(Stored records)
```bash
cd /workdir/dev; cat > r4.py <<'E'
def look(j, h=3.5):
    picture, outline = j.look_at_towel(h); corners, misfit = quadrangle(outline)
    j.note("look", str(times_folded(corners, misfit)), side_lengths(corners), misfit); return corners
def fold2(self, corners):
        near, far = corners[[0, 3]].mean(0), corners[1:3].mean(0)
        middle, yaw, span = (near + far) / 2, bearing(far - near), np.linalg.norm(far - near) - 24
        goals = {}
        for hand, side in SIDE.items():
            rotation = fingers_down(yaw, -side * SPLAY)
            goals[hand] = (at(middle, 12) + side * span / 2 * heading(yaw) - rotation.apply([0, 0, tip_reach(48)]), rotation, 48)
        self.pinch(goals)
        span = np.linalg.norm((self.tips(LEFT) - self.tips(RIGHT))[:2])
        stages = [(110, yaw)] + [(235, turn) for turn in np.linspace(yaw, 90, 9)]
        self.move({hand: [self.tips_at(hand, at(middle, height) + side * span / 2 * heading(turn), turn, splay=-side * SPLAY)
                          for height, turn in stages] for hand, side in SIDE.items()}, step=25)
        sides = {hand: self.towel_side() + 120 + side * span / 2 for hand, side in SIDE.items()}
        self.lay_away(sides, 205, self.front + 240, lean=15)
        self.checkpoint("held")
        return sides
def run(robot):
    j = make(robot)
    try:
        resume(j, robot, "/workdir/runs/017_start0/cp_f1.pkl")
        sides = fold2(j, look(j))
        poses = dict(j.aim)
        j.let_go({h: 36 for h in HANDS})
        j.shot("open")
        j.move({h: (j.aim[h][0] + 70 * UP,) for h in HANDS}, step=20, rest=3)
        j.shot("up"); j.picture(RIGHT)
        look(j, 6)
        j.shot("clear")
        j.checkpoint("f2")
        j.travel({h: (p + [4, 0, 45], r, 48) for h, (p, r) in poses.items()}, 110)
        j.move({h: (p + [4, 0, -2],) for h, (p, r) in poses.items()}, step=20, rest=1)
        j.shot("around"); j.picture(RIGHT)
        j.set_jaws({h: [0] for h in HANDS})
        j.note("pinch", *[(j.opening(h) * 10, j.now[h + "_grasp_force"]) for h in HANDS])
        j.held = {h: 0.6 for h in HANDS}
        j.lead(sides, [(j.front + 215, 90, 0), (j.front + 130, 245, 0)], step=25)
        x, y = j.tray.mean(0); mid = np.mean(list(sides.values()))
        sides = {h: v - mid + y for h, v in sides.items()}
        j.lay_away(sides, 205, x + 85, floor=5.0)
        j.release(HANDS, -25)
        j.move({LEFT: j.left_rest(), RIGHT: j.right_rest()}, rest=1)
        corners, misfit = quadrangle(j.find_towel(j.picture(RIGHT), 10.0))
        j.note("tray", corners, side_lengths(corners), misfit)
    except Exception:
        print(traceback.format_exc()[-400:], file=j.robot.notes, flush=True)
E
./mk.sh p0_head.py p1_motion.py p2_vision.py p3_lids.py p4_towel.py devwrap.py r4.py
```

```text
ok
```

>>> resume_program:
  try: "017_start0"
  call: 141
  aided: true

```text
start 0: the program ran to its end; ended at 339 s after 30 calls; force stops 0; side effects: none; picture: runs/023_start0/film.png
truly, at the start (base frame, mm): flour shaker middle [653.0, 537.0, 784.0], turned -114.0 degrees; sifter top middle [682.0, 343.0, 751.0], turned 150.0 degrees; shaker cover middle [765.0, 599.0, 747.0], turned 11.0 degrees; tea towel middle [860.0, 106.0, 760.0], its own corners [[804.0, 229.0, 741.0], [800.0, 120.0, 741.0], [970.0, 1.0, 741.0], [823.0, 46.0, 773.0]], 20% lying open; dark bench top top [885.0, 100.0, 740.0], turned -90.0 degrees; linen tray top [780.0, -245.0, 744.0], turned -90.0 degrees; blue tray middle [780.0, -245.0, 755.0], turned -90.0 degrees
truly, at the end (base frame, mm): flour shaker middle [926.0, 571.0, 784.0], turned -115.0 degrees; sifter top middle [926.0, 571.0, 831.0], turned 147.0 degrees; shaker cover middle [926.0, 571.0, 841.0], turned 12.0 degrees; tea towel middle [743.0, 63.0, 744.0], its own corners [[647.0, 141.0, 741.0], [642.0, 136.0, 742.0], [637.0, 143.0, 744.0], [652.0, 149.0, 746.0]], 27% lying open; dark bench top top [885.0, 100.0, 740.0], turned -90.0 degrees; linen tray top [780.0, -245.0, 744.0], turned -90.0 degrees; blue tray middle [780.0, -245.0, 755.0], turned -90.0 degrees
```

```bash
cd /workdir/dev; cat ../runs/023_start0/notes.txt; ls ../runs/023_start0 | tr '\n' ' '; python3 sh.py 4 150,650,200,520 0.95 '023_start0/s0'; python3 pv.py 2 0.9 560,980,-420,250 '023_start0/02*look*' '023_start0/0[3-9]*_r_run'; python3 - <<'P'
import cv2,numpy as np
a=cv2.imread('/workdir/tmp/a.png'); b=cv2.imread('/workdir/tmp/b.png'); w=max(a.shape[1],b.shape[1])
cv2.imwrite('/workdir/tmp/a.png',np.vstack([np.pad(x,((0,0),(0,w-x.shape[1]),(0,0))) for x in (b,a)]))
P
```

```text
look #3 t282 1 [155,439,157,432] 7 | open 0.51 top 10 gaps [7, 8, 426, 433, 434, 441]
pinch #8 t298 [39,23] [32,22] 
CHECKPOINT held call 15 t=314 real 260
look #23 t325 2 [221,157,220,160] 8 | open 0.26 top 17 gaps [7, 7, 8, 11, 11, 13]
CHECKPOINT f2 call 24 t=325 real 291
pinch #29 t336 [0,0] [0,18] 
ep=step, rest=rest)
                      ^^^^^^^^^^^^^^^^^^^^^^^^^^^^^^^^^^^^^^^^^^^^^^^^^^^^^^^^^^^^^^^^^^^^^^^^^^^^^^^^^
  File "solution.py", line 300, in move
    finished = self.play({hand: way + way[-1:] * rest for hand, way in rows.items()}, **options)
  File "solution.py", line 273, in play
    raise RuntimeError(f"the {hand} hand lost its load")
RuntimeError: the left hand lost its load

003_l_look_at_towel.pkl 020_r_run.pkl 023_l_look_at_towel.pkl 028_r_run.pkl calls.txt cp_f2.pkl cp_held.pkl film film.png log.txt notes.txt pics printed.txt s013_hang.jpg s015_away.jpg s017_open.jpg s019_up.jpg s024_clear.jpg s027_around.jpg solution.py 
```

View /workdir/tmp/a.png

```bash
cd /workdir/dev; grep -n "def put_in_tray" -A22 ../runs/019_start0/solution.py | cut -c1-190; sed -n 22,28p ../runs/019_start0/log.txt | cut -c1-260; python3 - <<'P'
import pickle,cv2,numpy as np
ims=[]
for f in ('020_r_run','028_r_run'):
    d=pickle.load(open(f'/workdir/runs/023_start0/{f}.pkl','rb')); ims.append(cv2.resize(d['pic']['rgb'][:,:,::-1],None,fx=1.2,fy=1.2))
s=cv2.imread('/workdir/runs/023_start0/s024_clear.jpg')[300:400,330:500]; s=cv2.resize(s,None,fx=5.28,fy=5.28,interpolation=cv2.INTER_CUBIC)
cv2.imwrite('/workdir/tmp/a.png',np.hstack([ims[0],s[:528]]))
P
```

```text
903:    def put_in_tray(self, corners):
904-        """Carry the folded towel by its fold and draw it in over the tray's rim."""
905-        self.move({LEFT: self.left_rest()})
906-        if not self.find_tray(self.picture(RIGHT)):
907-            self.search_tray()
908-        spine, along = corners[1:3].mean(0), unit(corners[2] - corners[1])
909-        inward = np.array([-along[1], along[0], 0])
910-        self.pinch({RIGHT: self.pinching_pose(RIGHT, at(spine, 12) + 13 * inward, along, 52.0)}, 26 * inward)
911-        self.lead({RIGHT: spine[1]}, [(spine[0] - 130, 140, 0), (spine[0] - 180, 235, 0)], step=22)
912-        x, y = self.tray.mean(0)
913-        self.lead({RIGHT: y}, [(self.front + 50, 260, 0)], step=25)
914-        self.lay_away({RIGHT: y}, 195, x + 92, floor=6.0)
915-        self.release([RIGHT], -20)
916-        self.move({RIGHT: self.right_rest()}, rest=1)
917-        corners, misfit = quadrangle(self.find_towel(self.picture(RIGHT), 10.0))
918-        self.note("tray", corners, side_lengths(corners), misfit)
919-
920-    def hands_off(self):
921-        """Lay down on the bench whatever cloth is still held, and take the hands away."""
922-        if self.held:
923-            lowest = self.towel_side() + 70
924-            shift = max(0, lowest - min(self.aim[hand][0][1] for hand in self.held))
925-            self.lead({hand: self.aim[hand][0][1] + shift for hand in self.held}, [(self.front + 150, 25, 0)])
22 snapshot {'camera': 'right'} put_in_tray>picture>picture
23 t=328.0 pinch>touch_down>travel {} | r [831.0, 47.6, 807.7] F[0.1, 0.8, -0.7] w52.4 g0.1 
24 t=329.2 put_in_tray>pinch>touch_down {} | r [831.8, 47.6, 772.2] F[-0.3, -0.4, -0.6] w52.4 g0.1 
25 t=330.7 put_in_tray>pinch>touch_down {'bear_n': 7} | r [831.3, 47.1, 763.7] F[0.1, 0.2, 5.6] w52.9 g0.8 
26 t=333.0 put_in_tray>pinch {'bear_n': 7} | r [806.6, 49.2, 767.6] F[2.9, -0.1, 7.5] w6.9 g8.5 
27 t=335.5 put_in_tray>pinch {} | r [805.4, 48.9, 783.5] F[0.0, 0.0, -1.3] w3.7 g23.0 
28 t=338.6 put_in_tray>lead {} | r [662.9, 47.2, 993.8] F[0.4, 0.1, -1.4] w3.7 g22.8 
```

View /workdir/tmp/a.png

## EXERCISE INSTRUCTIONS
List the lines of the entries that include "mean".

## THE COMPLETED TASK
        near, far = corners[[0, 3]].mean(0), corners[1:3].mean(0)
        x, y = j.tray.mean(0); mid = np.mean(list(sides.values()))
908-        spine, along = corners[1:3].mean(0), unit(corners[2] - corners[1])
912-        x, y = self.tray.mean(0)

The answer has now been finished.